Toss in a bouquet garni;
Vary the veggies;
Add a squeeze of lemon at the end;
Grind copious amounts of black pepper on just before serving.
Chicken in a Pot
- Quick Glance
- 25 M
- 2 H, 30 M
- Serves 4 to 6
IngredientsEmail Grocery List
- 1/2 cup pearled barley (sometimes labeled hulled or hull-less barley)
- 1 whole chicken (3 1/2 to 4 pound)
- Fine sea salt and freshly ground black pepper, to taste
- 3 garlic cloves
- 3 thyme sprigs
- 1 bay leaf
- 1 tablespoon extra-virgin olive oil
- 1/4 cup brandy or dry white wine
- 3 large carrots (about 350 grams), cut into 3 inch pieces
- 2 large leeks (about 150 grams), white and light greens, well-rinsed, trimmed, and cut into 3-inch chunks
- 1 bunch peeled whole baby turnips or 1 large turnip (about 200 grams), peeled and cut into 1 inch wedges
- 2 cups well-washed baby spinach
- 1 tablespoon chopped chives
- 1. Bring a large pot of salted water to a boil. Add the barley and cook until chewy yet tender, 40 to 50 minutes. Drain the barley, discarding the cooking water or reserving it for watering your garden.

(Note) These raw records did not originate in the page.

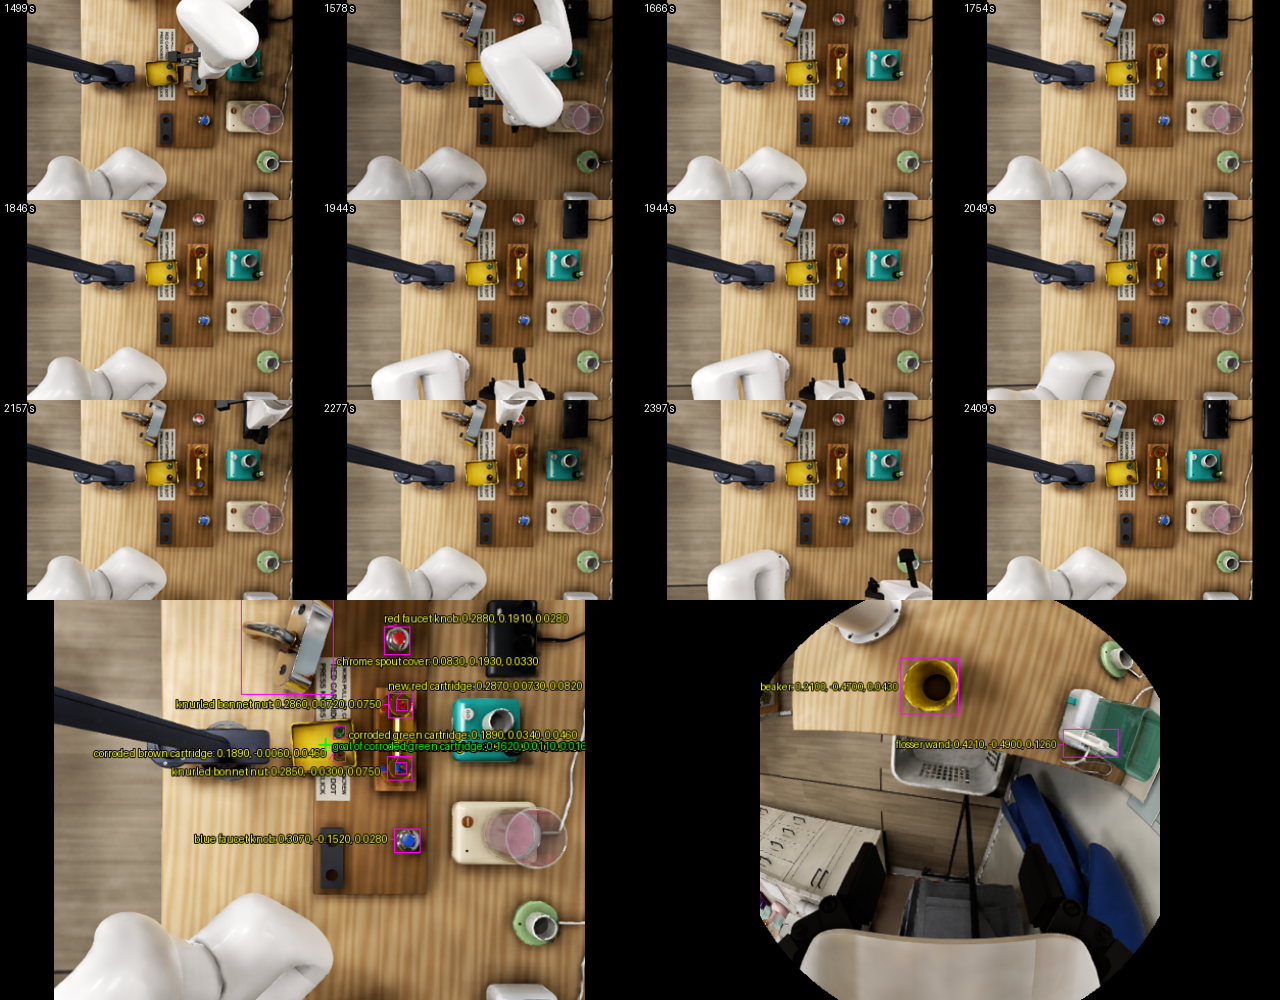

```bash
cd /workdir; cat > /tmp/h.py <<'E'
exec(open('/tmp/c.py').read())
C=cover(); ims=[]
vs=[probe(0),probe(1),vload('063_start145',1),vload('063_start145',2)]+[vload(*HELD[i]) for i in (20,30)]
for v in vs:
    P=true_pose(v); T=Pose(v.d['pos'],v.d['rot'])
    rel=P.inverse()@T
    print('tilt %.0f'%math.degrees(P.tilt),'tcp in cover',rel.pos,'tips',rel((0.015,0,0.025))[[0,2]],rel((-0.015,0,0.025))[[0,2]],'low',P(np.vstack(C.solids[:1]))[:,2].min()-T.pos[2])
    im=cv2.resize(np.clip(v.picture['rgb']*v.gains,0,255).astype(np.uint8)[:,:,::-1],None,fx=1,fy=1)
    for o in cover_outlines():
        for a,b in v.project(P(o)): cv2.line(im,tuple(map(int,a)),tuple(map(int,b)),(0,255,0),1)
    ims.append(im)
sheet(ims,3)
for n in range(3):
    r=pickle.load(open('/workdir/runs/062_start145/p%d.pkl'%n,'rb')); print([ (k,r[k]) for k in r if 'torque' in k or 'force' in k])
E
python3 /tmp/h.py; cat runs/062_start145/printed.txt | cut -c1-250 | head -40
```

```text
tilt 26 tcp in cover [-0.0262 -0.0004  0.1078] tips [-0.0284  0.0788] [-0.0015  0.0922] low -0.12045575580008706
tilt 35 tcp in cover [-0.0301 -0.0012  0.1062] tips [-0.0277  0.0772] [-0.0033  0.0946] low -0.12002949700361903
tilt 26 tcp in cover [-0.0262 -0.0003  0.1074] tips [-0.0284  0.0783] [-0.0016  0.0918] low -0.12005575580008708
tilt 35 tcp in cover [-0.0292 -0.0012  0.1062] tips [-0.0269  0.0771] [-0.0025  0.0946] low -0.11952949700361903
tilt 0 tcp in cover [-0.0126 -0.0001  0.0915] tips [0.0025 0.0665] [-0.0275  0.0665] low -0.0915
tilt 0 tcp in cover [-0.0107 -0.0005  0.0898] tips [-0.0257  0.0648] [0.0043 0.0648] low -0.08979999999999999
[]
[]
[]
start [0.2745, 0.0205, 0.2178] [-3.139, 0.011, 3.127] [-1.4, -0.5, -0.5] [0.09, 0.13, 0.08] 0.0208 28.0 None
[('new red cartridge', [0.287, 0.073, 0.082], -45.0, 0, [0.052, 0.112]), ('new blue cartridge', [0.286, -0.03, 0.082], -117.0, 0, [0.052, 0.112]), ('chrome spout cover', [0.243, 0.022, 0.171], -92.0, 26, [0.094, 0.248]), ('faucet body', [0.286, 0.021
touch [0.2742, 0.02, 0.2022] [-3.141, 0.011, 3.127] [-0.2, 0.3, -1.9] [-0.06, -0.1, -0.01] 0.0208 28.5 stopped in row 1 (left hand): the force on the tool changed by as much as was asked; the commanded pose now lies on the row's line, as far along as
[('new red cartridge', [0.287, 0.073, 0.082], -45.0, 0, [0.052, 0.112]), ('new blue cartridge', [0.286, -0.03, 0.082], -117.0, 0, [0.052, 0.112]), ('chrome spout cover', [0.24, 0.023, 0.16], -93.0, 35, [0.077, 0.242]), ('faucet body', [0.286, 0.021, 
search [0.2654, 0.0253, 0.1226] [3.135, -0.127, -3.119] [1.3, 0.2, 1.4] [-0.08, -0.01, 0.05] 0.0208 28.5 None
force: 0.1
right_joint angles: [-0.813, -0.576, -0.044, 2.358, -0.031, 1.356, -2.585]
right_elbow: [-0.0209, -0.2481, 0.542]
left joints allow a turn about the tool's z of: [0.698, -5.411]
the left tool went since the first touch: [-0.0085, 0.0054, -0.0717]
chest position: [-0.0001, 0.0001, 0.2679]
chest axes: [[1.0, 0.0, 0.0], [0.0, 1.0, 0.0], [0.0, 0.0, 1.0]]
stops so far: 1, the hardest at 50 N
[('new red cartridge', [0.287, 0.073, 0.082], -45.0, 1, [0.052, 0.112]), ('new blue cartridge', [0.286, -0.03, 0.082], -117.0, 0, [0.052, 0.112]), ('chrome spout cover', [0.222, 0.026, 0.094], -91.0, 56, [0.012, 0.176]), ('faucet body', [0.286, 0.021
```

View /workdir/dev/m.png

- 2. While the barley cooks, season the chicken inside and out with salt and pepper. Place the garlic, thyme sprigs, and bay leaf inside the chicken. In a Dutch oven or other 4-quart or larger pot, heat the oil over medium-high heat. Pat the chicken dry and place it breast side down in the pot. Cook until browned, 5 to 7 minutes per side, then transfer the chicken to a plate. Pour the brandy or wine into the pot and scrape up any browned bits from the bottom of the pan. Add the carrots, leeks, and turnips and nestle the chicken among the vegetables. Add 3 cups water and bring to a gentle boil. Reduce the heat to low and gently simmer, covered, until the thighs pull easily away from the bone, 50 to 75 minutes, depending on the size of your chicken. (Do not at any point allow the water to boil or your resulting broth will be cloudy. If you need to regulate the heat, simply turn down the heat and/or leave the lid slightly ajar.)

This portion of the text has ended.